Pacific Northwest members of Congress have voiced their opposition to a proposal in the President’s budget to sell off the Bonneville Power Administration’s (BPA) assets.
In their letter to Secretary of Energy Rick Perry and Office of Management and Budget Director Mick Mulvaney, 15 members of Congress expressed their concern over the proposal to privatize BPA and highlight BPA’s unique role in providing affordable, clean energy to the Pacific Northwest communities.
Those signing the letter include U.S. Reps. Greg Walden (R-OR), Jaime Herrera Beutler (R-WA), Earl Blumenauer (D-OR), Suzanne Bonamici (D-OR), Peter DeFazio (D-OR), Suzan DelBene (D-WA), Denny Heck (D-WA), Pramila Jayapal (D-WA), Derek Kilmer (D-WA), Rick Larsen (D-WA), Cathy McMorris Rodgers (R-WA), Dan Newhouse (R-WA), Dave Reichert (R-WA), Kurt Schrader (D-OR), and Adam Smith (D-WA).
Here’s an excerpt from the letter:
We are also concerned that the divestiture would put rural communities in the Pacific Northwest at increased risk. Currently, BPA coordinates in transmission and power marketing functions to maximize efficiency. Severing that relationship will undermine this goal. Moreover, privatization could lead to the division of the regional grid, with high-value assets sold off for a premium and lines that serve rural areas and grid reliability abandoned. Private companies are unlikely to give these communities the proper maintenance and attention they need to maintain complex transmission assets.
U.S. Sen. Ron Wyden, D-Ore., voted against four Trump administration nominees that would have sweeping control over energy costs, future energy infrastructure projects and public lands, in a Senate Energy and Natural Resources Committee business meeting.
Wyden said he voted against the nominee to be the deputy secretary of Energy, Dan Brouillete, because Brouillete did not commit to working to keep Bonneville Power Administration in public ownership, in a written answer to a question from Wyden.
In May, Wyden blasted the Trump administration’s recent proposal to privatize Bonneville Power Administration’s (BPA) transmission assets.
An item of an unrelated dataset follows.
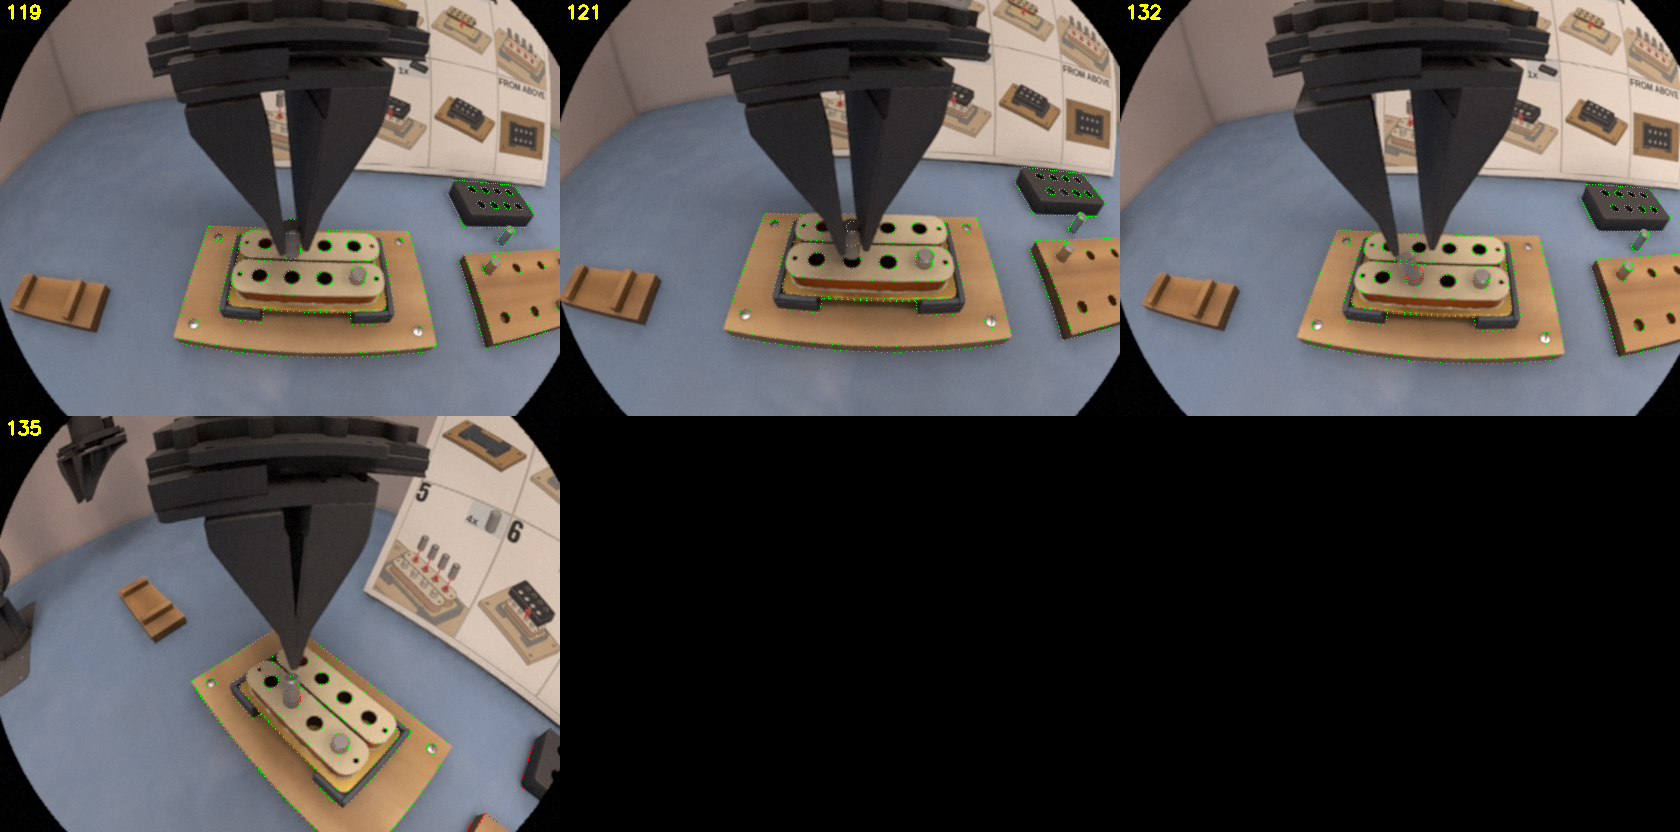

“Pacific Northwesterners have fought this battle before and we’re going to fight these malicious efforts again. BPA is a key part of Oregon’s economic future, and selling most of it off to the highest bidder would strangle the power supply for businesses and stretch the wages of working families in the Northwest,” Wyden said. “I cannot support a nominee who won’t even say whether he opposes a proposal that would hike energy prices for Northwest customers who have invested in a system that runs successfully on its own.”